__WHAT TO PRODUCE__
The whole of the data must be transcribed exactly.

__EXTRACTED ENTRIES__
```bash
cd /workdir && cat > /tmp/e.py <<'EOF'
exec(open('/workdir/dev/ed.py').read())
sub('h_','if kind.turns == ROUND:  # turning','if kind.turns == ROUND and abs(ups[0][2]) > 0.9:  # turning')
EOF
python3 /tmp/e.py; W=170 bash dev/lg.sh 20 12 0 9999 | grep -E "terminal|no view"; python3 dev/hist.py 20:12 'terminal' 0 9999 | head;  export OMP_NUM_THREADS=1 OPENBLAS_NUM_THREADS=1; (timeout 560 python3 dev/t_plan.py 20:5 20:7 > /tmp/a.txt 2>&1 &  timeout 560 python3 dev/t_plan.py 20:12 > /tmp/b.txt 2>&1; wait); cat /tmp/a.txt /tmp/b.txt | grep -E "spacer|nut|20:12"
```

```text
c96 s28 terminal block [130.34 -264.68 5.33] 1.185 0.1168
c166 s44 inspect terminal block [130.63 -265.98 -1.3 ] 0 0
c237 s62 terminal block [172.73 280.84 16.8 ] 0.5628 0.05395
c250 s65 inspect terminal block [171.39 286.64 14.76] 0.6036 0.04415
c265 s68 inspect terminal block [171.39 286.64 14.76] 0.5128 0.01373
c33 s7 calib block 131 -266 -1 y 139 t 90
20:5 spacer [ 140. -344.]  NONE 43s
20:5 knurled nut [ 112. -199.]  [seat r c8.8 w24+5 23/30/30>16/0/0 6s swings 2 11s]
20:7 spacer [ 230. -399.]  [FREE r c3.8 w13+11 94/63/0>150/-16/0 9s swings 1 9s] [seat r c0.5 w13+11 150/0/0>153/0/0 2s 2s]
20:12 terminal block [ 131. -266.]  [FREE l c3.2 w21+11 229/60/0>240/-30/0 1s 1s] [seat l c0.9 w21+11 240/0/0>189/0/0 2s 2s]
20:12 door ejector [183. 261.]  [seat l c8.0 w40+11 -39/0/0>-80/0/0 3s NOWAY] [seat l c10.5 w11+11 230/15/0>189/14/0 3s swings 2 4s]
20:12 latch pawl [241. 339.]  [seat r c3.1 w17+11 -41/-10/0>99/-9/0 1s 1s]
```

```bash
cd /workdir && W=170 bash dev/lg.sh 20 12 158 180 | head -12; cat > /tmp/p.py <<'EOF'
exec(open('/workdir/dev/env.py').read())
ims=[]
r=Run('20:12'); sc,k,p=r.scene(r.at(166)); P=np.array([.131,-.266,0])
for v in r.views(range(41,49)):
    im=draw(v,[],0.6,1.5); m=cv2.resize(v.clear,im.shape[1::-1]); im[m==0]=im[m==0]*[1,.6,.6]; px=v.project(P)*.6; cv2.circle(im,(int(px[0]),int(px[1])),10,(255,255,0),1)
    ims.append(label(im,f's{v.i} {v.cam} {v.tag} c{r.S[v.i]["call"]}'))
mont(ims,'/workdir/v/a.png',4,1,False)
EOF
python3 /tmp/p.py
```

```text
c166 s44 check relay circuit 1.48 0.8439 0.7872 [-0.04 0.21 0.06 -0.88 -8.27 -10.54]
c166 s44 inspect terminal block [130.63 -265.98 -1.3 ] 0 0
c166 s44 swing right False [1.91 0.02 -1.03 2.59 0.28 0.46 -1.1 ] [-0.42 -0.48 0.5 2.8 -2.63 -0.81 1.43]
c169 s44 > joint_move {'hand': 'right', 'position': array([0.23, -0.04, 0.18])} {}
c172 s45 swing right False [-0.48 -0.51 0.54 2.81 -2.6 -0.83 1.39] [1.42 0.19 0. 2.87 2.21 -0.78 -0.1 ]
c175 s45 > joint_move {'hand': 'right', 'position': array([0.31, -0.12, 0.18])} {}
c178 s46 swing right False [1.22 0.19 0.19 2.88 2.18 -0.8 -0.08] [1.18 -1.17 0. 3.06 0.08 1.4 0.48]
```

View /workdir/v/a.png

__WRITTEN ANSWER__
```bash
cd /workdir && cat > /tmp/e.py <<'EOF'
exec(open('/workdir/dev/ed.py').read())
sub('h_','if kind.turns == ROUND:  # turning','if kind.turns == ROUND and abs(ups[0][2]) > 0.9:  # turning')
EOF
python3 /tmp/e.py; W=170 bash dev/lg.sh 20 12 0 9999 | grep -E "terminal|no view"; python3 dev/hist.py 20:12 'terminal' 0 9999 | head;  export OMP_NUM_THREADS=1 OPENBLAS_NUM_THREADS=1; (timeout 560 python3 dev/t_plan.py 20:5 20:7 > /tmp/a.txt 2>&1 &  timeout 560 python3 dev/t_plan.py 20:12 > /tmp/b.txt 2>&1; wait); cat /tmp/a.txt /tmp/b.txt | grep -E "spacer|nut|20:12"
```

```text
c96 s28 terminal block [130.34 -264.68 5.33] 1.185 0.1168
c166 s44 inspect terminal block [130.63 -265.98 -1.3 ] 0 0
c237 s62 terminal block [172.73 280.84 16.8 ] 0.5628 0.05395
c250 s65 inspect terminal block [171.39 286.64 14.76] 0.6036 0.04415
c265 s68 inspect terminal block [171.39 286.64 14.76] 0.5128 0.01373
c33 s7 calib block 131 -266 -1 y 139 t 90
20:5 spacer [ 140. -344.]  NONE 43s
20:5 knurled nut [ 112. -199.]  [seat r c8.8 w24+5 23/30/30>16/0/0 6s swings 2 11s]
20:7 spacer [ 230. -399.]  [FREE r c3.8 w13+11 94/63/0>150/-16/0 9s swings 1 9s] [seat r c0.5 w13+11 150/0/0>153/0/0 2s 2s]
20:12 terminal block [ 131. -266.]  [FREE l c3.2 w21+11 229/60/0>240/-30/0 1s 1s] [seat l c0.9 w21+11 240/0/0>189/0/0 2s 2s]
20:12 door ejector [183. 261.]  [seat l c8.0 w40+11 -39/0/0>-80/0/0 3s NOWAY] [seat l c10.5 w11+11 230/15/0>189/14/0 3s swings 2 4s]
20:12 latch pawl [241. 339.]  [seat r c3.1 w17+11 -41/-10/0>99/-9/0 1s 1s]
```

```bash
cd /workdir && W=170 bash dev/lg.sh 20 12 158 180 | head -12; cat > /tmp/p.py <<'EOF'
exec(open('/workdir/dev/env.py').read())
ims=[]
r=Run('20:12'); sc,k,p=r.scene(r.at(166)); P=np.array([.131,-.266,0])
for v in r.views(range(41,49)):
    im=draw(v,[],0.6,1.5); m=cv2.resize(v.clear,im.shape[1::-1]); im[m==0]=im[m==0]*[1,.6,.6]; px=v.project(P)*.6; cv2.circle(im,(int(px[0]),int(px[1])),10,(255,255,0),1)
    ims.append(label(im,f's{v.i} {v.cam} {v.tag} c{r.S[v.i]["call"]}'))
mont(ims,'/workdir/v/a.png',4,1,False)
EOF
python3 /tmp/p.py
```

```text
c166 s44 check relay circuit 1.48 0.8439 0.7872 [-0.04 0.21 0.06 -0.88 -8.27 -10.54]
c166 s44 inspect terminal block [130.63 -265.98 -1.3 ] 0 0
c166 s44 swing right False [1.91 0.02 -1.03 2.59 0.28 0.46 -1.1 ] [-0.42 -0.48 0.5 2.8 -2.63 -0.81 1.43]
c169 s44 > joint_move {'hand': 'right', 'position': array([0.23, -0.04, 0.18])} {}
c172 s45 swing right False [-0.48 -0.51 0.54 2.81 -2.6 -0.83 1.39] [1.42 0.19 0. 2.87 2.21 -0.78 -0.1 ]
c175 s45 > joint_move {'hand': 'right', 'position': array([0.31, -0.12, 0.18])} {}
c178 s46 swing right False [1.22 0.19 0.19 2.88 2.18 -0.8 -0.08] [1.18 -1.17 0. 3.06 0.08 1.4 0.48]
```

View /workdir/v/a.png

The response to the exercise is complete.